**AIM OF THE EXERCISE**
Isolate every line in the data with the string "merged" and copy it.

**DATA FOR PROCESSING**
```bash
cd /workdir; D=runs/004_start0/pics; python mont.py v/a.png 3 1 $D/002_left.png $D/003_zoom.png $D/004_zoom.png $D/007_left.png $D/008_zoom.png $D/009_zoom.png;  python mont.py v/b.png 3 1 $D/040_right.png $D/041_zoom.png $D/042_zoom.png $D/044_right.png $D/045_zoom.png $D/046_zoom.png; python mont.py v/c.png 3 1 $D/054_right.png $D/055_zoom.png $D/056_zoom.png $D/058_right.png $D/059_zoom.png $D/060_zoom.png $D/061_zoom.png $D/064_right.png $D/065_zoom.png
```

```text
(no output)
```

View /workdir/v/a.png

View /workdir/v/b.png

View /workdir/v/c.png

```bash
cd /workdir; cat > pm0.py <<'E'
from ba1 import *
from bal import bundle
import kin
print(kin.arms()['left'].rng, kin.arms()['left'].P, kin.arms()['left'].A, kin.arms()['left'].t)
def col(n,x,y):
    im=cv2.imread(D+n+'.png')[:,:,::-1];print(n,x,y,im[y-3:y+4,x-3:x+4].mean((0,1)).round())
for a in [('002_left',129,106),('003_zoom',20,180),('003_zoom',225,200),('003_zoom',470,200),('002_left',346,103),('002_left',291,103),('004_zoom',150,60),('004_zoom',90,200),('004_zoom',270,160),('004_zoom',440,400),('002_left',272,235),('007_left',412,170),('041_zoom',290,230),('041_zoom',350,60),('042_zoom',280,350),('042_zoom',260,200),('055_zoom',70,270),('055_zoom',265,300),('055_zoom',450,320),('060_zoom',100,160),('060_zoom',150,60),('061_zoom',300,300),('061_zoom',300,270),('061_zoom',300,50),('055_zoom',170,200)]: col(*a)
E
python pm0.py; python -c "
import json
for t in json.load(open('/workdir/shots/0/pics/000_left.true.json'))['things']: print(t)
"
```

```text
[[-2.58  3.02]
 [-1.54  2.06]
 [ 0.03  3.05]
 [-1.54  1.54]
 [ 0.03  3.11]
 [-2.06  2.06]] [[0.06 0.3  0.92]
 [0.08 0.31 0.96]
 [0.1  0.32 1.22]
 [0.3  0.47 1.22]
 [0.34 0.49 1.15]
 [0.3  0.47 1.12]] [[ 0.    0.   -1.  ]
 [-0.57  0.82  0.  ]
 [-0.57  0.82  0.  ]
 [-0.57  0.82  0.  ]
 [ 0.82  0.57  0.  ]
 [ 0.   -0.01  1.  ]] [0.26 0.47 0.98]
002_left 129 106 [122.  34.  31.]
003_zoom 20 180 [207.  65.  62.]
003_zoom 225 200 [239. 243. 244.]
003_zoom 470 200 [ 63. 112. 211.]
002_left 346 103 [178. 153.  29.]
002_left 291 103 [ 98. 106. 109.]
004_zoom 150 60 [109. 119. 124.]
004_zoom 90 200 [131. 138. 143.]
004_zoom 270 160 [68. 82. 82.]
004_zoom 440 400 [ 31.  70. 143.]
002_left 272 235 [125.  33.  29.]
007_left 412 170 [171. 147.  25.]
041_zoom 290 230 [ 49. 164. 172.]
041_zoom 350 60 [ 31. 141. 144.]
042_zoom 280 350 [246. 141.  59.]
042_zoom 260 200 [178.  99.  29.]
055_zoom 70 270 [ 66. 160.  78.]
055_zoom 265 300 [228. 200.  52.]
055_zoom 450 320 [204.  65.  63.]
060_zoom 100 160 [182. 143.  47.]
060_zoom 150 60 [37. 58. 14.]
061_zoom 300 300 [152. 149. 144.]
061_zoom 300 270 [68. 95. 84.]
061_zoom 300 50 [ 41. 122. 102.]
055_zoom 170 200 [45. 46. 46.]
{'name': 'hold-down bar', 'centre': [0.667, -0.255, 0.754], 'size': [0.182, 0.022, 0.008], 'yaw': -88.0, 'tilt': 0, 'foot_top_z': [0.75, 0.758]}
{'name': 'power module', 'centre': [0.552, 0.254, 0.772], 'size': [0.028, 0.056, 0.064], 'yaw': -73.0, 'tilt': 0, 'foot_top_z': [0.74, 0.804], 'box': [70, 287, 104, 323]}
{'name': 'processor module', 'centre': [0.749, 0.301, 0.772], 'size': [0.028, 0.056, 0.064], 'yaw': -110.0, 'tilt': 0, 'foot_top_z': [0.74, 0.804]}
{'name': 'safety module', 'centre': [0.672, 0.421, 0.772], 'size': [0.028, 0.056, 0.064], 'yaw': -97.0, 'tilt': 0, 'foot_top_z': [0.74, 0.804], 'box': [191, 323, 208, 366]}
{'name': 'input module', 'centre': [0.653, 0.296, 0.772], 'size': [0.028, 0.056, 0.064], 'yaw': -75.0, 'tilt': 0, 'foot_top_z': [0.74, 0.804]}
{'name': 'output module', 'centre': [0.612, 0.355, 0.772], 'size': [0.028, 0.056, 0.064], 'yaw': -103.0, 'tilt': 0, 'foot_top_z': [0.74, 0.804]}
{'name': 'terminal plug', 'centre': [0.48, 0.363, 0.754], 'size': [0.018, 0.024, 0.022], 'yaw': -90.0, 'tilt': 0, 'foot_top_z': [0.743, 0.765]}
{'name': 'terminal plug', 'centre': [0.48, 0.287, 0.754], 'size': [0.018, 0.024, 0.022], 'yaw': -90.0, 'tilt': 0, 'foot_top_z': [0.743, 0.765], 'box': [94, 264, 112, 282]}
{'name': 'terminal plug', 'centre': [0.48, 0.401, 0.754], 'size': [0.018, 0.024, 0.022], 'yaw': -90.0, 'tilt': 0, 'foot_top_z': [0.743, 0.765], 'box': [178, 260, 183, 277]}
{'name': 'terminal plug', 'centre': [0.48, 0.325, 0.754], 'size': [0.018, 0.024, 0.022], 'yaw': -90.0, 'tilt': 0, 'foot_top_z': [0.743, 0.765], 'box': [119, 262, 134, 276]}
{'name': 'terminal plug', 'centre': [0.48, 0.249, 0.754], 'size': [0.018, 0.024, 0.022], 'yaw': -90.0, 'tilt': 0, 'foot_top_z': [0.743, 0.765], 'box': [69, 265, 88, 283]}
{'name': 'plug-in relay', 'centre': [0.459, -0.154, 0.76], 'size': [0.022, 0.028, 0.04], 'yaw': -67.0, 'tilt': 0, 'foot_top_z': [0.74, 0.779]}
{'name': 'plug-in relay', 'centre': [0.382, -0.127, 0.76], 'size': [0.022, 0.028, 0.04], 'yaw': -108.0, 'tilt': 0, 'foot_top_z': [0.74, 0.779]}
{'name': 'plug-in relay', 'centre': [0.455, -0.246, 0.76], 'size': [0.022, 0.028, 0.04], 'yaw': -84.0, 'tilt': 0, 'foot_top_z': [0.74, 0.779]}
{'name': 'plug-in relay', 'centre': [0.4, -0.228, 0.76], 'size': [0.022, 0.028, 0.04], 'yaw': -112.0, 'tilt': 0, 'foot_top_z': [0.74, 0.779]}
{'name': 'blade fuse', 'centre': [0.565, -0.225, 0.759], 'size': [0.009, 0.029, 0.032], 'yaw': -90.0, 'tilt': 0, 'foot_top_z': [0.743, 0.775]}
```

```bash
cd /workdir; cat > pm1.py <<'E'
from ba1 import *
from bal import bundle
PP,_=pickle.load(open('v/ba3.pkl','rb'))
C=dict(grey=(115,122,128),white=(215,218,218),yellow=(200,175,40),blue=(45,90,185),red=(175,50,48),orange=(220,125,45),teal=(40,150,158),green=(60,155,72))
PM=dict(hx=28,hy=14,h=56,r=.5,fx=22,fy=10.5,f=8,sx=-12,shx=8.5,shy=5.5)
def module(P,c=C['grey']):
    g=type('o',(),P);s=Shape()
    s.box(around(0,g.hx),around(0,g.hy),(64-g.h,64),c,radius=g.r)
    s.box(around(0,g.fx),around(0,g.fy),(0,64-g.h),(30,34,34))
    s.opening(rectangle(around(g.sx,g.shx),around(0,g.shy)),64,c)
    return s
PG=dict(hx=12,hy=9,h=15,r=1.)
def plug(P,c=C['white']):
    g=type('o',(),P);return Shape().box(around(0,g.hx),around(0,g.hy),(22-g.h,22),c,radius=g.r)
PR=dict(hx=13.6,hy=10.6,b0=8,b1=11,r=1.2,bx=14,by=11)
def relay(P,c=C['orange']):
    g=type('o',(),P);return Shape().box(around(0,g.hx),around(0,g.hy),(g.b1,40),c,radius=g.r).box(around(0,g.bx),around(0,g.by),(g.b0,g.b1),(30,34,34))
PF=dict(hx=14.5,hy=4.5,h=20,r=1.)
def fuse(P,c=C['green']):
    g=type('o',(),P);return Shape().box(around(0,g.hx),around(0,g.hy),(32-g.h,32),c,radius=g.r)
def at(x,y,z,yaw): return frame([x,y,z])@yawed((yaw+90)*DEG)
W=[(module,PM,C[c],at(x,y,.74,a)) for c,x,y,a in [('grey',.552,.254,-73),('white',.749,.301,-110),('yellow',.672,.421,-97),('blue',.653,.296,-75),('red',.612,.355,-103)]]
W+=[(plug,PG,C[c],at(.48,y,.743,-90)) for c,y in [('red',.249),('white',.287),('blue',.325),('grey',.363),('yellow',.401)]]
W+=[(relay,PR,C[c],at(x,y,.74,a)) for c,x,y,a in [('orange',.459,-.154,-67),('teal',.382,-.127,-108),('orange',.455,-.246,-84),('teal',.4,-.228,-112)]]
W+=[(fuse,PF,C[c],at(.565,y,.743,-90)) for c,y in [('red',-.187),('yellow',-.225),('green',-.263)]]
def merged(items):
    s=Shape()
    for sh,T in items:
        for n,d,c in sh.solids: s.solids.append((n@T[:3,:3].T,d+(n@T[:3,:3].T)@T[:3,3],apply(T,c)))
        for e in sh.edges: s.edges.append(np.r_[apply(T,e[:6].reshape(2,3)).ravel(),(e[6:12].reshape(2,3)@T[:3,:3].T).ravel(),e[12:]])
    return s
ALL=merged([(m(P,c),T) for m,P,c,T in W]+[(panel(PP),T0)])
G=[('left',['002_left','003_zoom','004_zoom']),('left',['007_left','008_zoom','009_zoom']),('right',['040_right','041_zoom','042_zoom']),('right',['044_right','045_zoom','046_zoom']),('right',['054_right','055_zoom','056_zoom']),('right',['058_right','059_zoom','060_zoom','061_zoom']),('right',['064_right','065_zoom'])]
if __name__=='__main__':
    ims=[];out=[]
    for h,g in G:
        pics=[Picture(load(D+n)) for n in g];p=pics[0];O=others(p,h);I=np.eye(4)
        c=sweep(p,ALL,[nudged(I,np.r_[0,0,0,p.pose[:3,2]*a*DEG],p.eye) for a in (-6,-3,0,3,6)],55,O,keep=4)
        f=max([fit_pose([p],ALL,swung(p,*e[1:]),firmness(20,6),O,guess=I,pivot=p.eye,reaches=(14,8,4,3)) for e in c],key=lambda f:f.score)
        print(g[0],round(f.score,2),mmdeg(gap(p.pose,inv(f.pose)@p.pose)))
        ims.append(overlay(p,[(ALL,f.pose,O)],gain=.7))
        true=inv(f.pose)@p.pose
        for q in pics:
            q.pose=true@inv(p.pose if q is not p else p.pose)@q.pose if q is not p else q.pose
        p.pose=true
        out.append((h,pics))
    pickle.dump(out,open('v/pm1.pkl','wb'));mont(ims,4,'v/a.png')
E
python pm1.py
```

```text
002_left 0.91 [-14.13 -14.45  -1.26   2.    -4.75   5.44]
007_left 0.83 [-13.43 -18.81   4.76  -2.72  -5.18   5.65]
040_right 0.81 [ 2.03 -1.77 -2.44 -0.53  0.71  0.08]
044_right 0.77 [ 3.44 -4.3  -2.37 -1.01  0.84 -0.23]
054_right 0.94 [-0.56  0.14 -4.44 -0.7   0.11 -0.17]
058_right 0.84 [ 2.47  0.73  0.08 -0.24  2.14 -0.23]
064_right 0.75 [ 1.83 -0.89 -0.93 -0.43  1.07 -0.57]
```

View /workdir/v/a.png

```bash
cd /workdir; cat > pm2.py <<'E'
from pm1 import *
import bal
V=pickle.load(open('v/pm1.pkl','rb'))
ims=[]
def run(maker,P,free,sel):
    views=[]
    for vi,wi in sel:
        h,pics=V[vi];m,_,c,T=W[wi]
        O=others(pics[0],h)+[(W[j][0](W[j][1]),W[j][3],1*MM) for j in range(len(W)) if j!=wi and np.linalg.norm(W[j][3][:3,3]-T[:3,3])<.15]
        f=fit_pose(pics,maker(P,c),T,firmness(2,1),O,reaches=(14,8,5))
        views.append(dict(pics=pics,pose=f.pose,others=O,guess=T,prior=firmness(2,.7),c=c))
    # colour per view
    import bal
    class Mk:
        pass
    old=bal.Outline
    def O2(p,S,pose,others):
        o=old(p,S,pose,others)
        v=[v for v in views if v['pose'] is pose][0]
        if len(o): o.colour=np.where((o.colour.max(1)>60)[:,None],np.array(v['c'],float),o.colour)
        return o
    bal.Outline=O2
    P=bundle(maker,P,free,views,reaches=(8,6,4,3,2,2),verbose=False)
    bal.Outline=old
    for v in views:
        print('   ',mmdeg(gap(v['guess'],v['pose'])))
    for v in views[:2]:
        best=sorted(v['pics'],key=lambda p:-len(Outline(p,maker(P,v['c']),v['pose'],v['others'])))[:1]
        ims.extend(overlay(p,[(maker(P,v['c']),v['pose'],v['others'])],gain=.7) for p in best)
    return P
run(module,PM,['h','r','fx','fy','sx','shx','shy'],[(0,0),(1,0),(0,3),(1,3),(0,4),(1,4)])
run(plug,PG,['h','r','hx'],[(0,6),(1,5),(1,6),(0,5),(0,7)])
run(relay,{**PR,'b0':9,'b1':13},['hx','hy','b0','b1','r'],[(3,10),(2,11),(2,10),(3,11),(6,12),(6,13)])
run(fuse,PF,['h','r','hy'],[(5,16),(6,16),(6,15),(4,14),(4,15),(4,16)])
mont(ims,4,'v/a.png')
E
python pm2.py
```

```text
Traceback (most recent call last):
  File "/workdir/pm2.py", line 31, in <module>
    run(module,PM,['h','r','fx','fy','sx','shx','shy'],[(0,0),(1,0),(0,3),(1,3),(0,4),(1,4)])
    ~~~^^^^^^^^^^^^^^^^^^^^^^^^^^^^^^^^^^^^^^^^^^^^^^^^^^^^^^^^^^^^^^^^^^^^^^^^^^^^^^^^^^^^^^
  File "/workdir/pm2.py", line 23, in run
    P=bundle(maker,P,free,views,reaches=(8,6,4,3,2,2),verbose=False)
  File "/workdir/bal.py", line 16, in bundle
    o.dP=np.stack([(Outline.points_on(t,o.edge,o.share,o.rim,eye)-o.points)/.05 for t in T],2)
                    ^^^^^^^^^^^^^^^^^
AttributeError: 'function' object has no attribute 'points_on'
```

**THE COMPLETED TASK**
def merged(items):
ALL=merged([(m(P,c),T) for m,P,c,T in W]+[(panel(PP),T0)])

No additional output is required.